Reviews

Hamlet with Ian McKellen at Theatre Royal Windsor – review

McKellen plays the titular role in this age-blind production.

Sarah Crompton

Sarah Crompton

| London |

21 July 2021

Ian McKellen as Hamlet
Ian McKellen as Hamlet
© Marc Brenner

Headlines have accompanied every step of the long, pandemic-delayed run-up to the opening of this production of Hamlet. The main one was that at the age of 82, Ian McKellen was about to become the oldest Prince of Denmark the UK has ever seen. He was doing so in a production that was age, colour and gender blind, with Francesca Annis, once McKellen's Juliet, now cast as the ghost of Hamlet's father and an Ophelia in the shape 20-something Alis Wyn Davies. So far, so intriguing.

Then bad news began to break. Steven Berkoff, who was due to play Polonius, left the production as had Emmanuella Cole, cast as Laertes, his son. She had complained about his behaviour to the actors' union Equity. McKellen was "under strain" and even "in tears" – claims hotly denied.

If only the production had been as sensational as the anticipation. When Hamlet, directed by Sean Mathias finally opened in sweltering heat, in a non-socially-distanced Edwardian playhouse, what the audience were presented with was a chance to watch one of the greatest actors of our age have another shot at a character whom he first played fifty years ago. And some decent performances around him. It was all right, but it didn't set the world alight.

McKellen remains the principal reason to see the show. His familiarity with the language of Shakespeare gives him the sense of living inside it, making it seem entirely natural as spoken English, lending each utterance a conversational feel that reaps many rich rewards. It is particularly effective in the soliloquies that have become over-familiar: his "To be or not to be" is delivered in discussion with Ben Allen's humane and attentive Horatio, reading from a book, making its statements casual and questioning: "What a piece of work is man" ends with every syllable of "quintessence" rolled around his mouth as if savouring the thought.

Ian McKellen
Ian McKellen
© Marc Brenner

But he also finds unexpected moments all through the text. When the Player King breaks down in tears, he answers his own question as he marvels at his tears – "All for nothing" – switching quickly to the thought "Well, for Hecuba." The discovery of Yorick's skull is played without fear and with the relaxed confidence that comes with the years. His verse-speaking yields constant surprises: things you expect to be loud are quiet, other moments are explosive.

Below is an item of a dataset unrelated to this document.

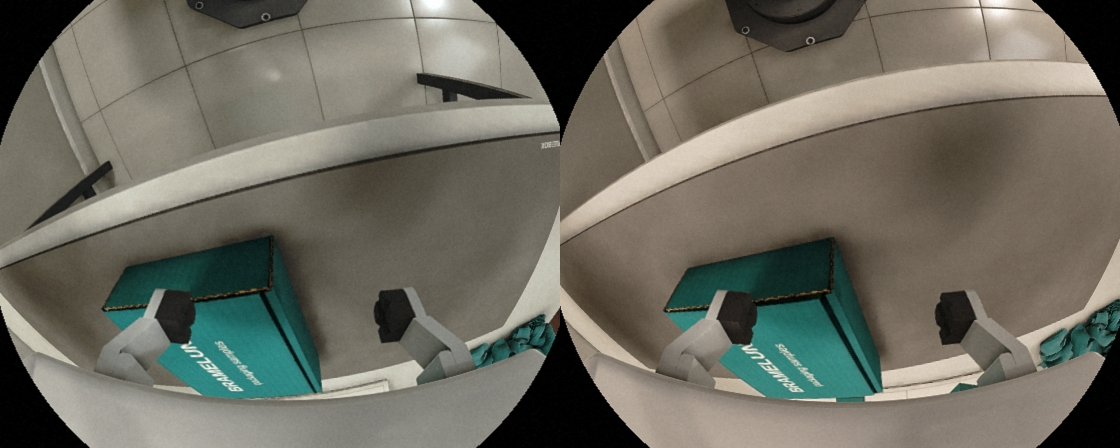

It's impossible not to notice his age, however heavily disguised it is by hoodies, T-shirts and drainpipe jeans. But it doesn't really matter when he's alone, or with Jonathan Hyde's excellent, oily Claudius. He pulls off the fighting and the running up and down the stairs on Lee Newby's cumbersome set quite effectively. Where it feels more problematic is in the scenes with Ophelia, where the contrast between them is just uncomfortable.

That set is a problem too. With its overhead gantry, and the audience sitting around on stage, it isolates actors from each other so they end up communicating over distance and Wayne McGregor's choreography doesn't seem to have extended beyond the scenes with the players; too often you are faced with the idea that all actors need to do is stand still and speak their lines. This tendency is compounded by the fact Mathias doesn't seem to have a view of the play; he throws in gimmicks such as an exercise bike for Hamlet and some loud pop music, but each individual seems very much left to make their own mark.

Some do this very well. Frances Barber as Polonius and Ashley D Gayle as Laertes, both late recruits to their roles, pull them off with considerable liveliness. Wyn Davies, although lumbered with both a guitar and a terrible series of costumes, and forced to sing most of her lines, gives off a terrible, wounded ferocity as Ophelia. Annis impresses with her brief appearance. Llinos Daniel is actually funny as the gravedigger.

But as the evening progressed, I found myself remembering Rita's immortal line in Willy Russell's Educating Rita when asked how she would solve the staging problems of Peer Gynt. "Do it on the radio." There was nothing I was watching that wouldn't have been equally or better served by simply listening to it. For all its apparent modishness, the production is stodgily old-fashioned.

What you are left with is the pleasure of hearing McKellen, one of our greatest actors, speaking the lines, thinking them aloud for a second time, returning to a part he felt he had failed in. Perhaps that's enough to justify all those headlines.